De un salto bajó del cúter al muelle del puerto y salió corriendo hacia el refugio que habían arreglado sus padres. Era importante que nadie supiera que era el hijo del gran Dedos de Oro, por su propia seguridad. Al otro lado de la isla, le esperaba un viejo carpintero que necesitaba un aprendiz. Años atrás Dedos de Oro le había ayudado a dejar la vida de pirata y ahora le estaba devolviendo el favor al hospedar a su hijo, Pelopaja, y darle trabajo.

El taller y la casa eran humildes y sencillos, pero Pelopaja estaba contento de comenzar esta nueva aventura en tierra firme. Con los días, fue aprendiendo del viejo carpintero a medida que ayudaba a lijar puertas, encolar patas a sillas y cortar listones para hacer camas. Si ser pirata se le daba bien a Pelopaja, esto de ser carpintero se le daba aún mejor.

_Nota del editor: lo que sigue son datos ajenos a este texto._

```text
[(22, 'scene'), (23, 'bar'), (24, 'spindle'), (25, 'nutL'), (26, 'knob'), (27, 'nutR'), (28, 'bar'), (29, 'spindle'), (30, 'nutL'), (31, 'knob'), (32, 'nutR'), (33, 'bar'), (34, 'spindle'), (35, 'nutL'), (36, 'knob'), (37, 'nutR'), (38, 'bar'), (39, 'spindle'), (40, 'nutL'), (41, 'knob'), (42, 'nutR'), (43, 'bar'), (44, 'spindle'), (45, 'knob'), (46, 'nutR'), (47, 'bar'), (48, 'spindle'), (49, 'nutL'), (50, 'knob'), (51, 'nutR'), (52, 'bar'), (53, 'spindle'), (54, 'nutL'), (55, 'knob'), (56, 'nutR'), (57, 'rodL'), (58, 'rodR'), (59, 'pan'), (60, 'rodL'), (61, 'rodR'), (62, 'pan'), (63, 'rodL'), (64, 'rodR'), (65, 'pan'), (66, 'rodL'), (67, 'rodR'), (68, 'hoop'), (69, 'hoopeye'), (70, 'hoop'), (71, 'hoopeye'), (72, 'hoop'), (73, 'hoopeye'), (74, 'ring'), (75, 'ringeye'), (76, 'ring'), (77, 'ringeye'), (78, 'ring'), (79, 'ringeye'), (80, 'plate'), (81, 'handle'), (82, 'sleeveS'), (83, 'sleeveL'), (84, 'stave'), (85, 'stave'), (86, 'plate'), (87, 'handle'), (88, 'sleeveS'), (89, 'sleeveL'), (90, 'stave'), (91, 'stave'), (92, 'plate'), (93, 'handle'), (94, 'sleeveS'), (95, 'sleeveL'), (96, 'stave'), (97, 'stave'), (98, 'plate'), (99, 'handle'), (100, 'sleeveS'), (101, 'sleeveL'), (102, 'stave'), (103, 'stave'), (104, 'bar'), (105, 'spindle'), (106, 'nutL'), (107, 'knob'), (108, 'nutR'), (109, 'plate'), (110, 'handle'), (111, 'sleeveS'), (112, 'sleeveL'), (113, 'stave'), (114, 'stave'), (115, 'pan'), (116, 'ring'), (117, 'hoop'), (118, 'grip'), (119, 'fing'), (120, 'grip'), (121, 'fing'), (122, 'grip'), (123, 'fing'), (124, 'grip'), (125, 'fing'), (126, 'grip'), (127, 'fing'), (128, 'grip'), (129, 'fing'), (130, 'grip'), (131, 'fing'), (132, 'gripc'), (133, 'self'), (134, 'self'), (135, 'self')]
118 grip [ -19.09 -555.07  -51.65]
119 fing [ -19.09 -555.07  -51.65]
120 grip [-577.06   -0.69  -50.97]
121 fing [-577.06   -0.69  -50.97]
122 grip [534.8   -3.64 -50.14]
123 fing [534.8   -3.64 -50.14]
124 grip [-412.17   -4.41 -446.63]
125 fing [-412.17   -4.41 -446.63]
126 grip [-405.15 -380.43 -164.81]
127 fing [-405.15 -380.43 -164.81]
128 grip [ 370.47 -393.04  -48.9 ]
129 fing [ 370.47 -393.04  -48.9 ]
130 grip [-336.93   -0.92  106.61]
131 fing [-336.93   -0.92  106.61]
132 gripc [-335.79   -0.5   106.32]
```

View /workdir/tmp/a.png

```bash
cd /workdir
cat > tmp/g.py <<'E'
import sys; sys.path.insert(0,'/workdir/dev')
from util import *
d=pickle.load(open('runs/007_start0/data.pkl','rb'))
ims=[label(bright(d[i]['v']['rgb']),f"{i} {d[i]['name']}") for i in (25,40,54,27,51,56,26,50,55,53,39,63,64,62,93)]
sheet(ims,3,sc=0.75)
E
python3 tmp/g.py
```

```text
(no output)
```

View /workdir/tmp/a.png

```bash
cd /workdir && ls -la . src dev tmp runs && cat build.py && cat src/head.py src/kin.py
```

La mayoría de los días acababa el trabajo al mediodía, y eso le daba tiempo para explorar la isla y conocer gente. Con el dinero que ganaba en la carpintería se compraba libros y los periódicos que llegaban de otros países. El mundo parecía un lugar vasto y complicado, y Pelopaja pensaba que era feliz en Tobago, haciendo cosas con madera y disfrutando de la vida.

Las primeras cartas que escribió a sus padres estaban llenas de noticias y detalles de sus pequeñas aventuras en la isla. Poco a poco, el primer año de la vida de Pelopaja en tierra firme se pasó volando. El día de su cumpleaños número 17, la inesperada noticia de la visita de sus padres le sorprendió gratamente. Antes de que llegaran, esta vez sigilosamente para evitar los rumores, organizó una cena preparada completamente por él, en una mesa y sillas construidas por él, dentro de una choza que él mismo construyó junto al taller del viejo carpintero.

Al llegar, los padres de Pelopaja quedaron boquabiertos y lo abrazaron con orgullo. ¡Menudo palacio te has montado, hijo mío! —gritó Dedos de Oro—. Ya estás listo para casarte —bromeó la madre de Pelopaja al probar la comida que había preparado. Esa noche cenaron y bebieron hasta pasada la madrugada. A pesar de las cartas, aún había mucho que contarse.

Esa visita fue la primera de muchas a lo largo de los siguientes años. Pelopaja siguió desarrollando sus habilidades como carpintero y leyendo sobre el mundo en sus ratos libres. Sus padres lo vieron convertirse en un hombre libre y feliz, y esto los hacía felices a ellos. A la vez, la tranquilidad y la belleza de Tobago hacían feliz a Pelopaja, quien esperaba con ansias las visitas de sus padres.

Al final, Pelopaja vivió una vida larga, tranquila y feliz. Con los años, se casó y tuvo hijos a quienes contarles historias de piratas y carpinteros. Eso sí, todos aprendieron lo más importante de ser un pirata de corazón: buscar la felicidad con libertad y sin miedo a equivocarse.